Thanks you - this helps. I have one follow-up question to make sure I understand properly. Let's say that I don't fully trust the host CPU - the one that is connected to the ATECC608A. How does isolating the keys help me - if at all? I'm far from a crypto expert and so don't fully understand the "mitigation" you talked about. Can you elaborate a bit? Thanks.

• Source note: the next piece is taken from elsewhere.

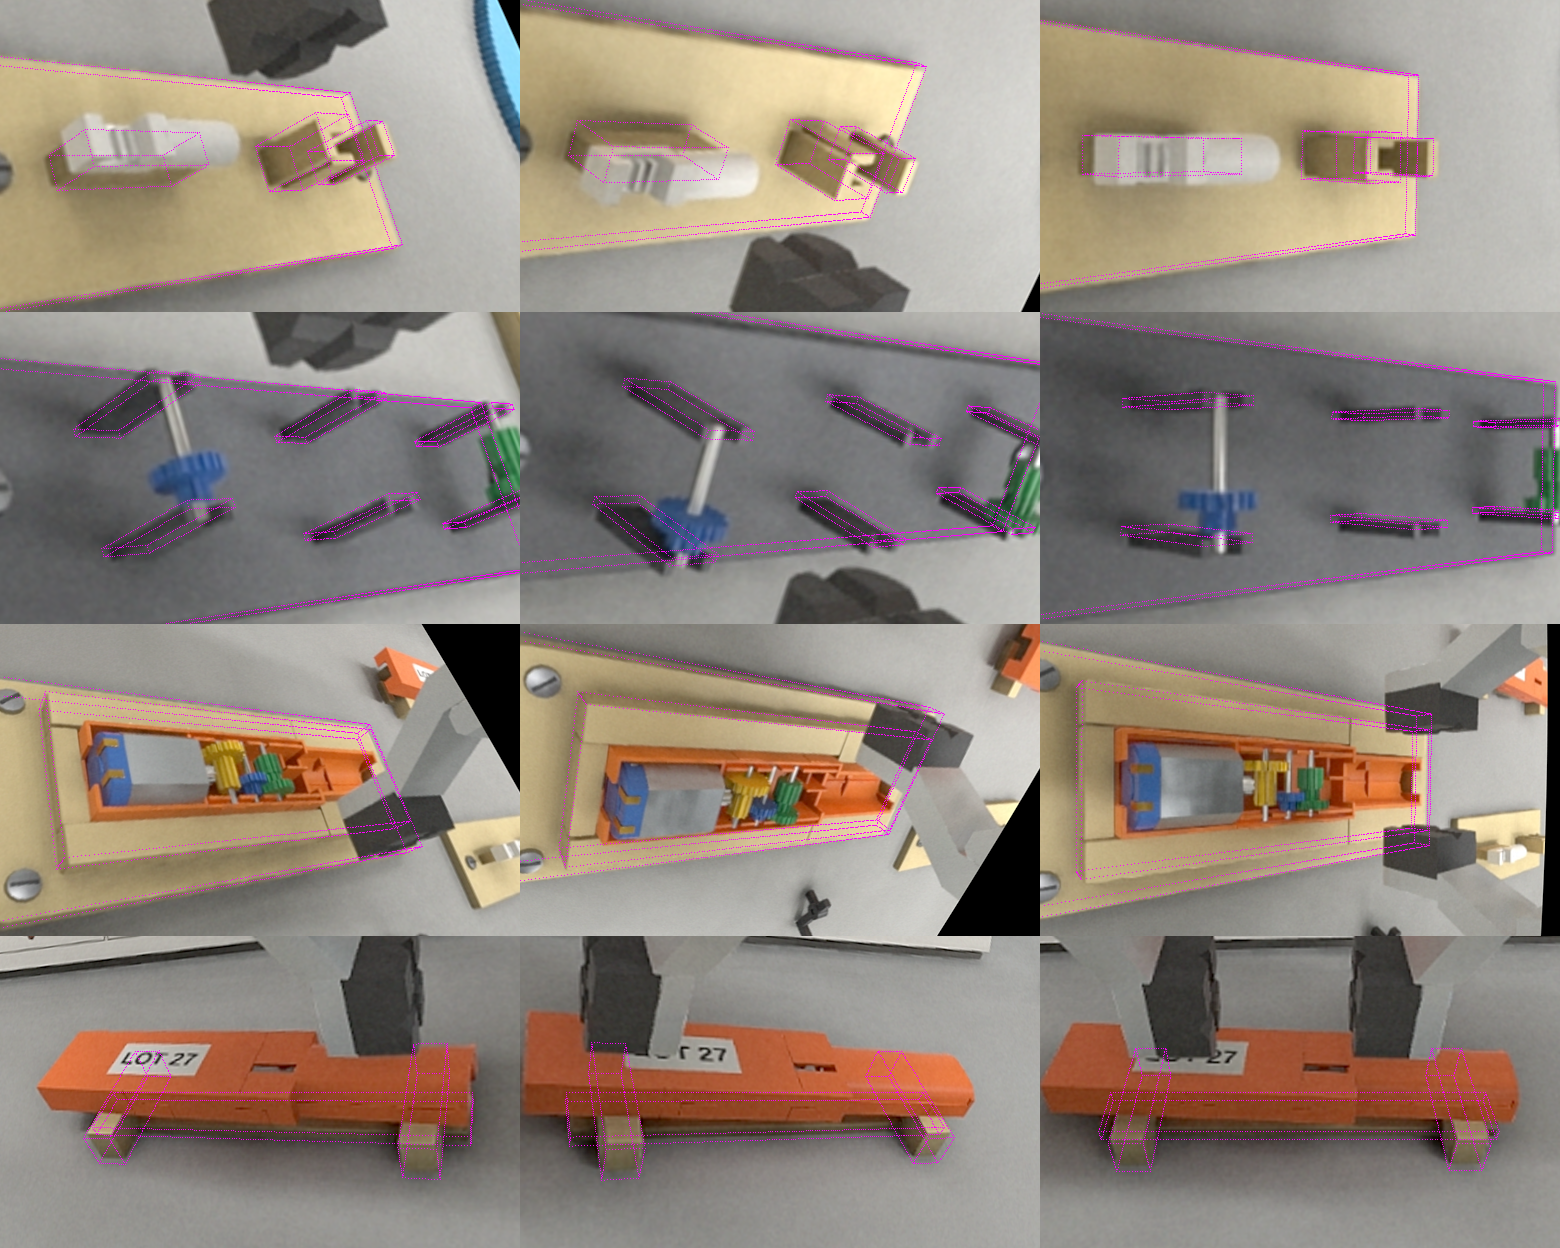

You use a key word here "Trust the CPU", the only way to trust the CPU is that if the CPU has integrated secure key storage. A few MCU or MPU will claim have such integrated feature or will have such integrated feature. So let me answer with several analogies. Servers have Intel process that have 4 layers of code access, what they are doing is isolating critical firmware in 4 zones from most critical to least critical (nothing new), you might hear the buzz word of TrustZone, doing what Intel did but among 2 zones. This firmware isolation. A good practice to help you "trust" the critical code running in you systems. Back to the server example, yet servers do you use TPM (trusted platform modules) which are discrete secure key storage. Because the server providers like HP, Dell, AWS, Azure, Google, Facebook, do not trust the keys to be mixed with the CPU. Code has bugs and always will and you don't want those bug to affect you keys. If not, your design could be severely impacted. If your key is altered, you will need to revokate it and update it. But you will update it in a CPU you cannot trust. So the system is stuck. Another example, mobile phones keep the key in the sim card which is physically isolated from the CPU, payment card (smartcard) are secure key storage in a credit card physically isolated from the payment terminal CPU. Isolation the secure key storage is a common practice. In addition to the isolation from FW, it helps with the logistics and cost of logistics. It's easier and cheaper to use a discrete secure key storage than an integrated solution.
Very helpful - thanks
While the ATECC608A is tamper-resistant, why couldn't an attacker simply target the host CPU to compromise the communications with the cloud?